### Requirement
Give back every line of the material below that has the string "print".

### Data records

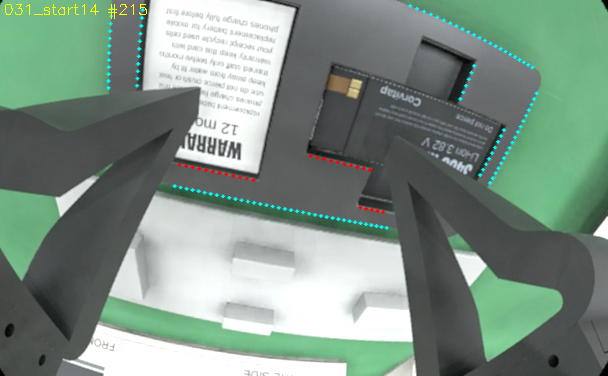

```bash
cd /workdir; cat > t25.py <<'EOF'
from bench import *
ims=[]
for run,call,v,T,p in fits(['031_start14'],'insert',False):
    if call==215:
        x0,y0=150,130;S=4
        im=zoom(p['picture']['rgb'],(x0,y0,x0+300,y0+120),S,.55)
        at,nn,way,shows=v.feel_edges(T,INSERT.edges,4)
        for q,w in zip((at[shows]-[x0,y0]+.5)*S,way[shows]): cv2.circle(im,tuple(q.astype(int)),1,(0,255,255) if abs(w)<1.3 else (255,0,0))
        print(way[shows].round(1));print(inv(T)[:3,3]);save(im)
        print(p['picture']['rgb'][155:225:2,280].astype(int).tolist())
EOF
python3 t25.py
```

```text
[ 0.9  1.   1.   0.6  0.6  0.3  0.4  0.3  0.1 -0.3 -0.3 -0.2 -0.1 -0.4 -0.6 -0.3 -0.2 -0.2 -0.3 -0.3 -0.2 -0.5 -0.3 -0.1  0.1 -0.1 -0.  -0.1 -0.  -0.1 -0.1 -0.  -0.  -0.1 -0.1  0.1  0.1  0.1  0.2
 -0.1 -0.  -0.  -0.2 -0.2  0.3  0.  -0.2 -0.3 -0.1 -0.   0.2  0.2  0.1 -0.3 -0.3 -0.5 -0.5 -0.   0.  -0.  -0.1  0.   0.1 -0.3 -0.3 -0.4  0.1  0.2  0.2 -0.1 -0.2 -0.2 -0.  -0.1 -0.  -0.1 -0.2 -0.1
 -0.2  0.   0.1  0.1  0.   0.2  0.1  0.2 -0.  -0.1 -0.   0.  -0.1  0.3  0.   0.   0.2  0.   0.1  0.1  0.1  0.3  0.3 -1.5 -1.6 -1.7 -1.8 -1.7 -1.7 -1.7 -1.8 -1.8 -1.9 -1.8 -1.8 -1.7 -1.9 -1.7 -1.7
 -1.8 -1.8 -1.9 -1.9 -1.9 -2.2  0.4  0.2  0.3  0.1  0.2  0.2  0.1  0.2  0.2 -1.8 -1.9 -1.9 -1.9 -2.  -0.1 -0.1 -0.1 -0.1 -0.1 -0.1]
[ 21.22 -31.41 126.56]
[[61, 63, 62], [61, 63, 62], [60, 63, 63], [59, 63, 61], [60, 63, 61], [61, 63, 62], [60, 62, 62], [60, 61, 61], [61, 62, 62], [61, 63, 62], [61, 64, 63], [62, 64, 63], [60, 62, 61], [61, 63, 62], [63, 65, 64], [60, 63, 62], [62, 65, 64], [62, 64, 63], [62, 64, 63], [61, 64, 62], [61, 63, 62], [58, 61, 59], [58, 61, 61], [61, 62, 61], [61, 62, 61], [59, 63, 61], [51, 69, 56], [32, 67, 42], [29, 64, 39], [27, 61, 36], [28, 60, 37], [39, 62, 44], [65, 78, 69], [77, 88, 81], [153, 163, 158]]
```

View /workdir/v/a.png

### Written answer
        print(way[shows].round(1));print(inv(T)[:3,3]);save(im)
        print(p['picture']['rgb'][155:225:2,280].astype(int).tolist())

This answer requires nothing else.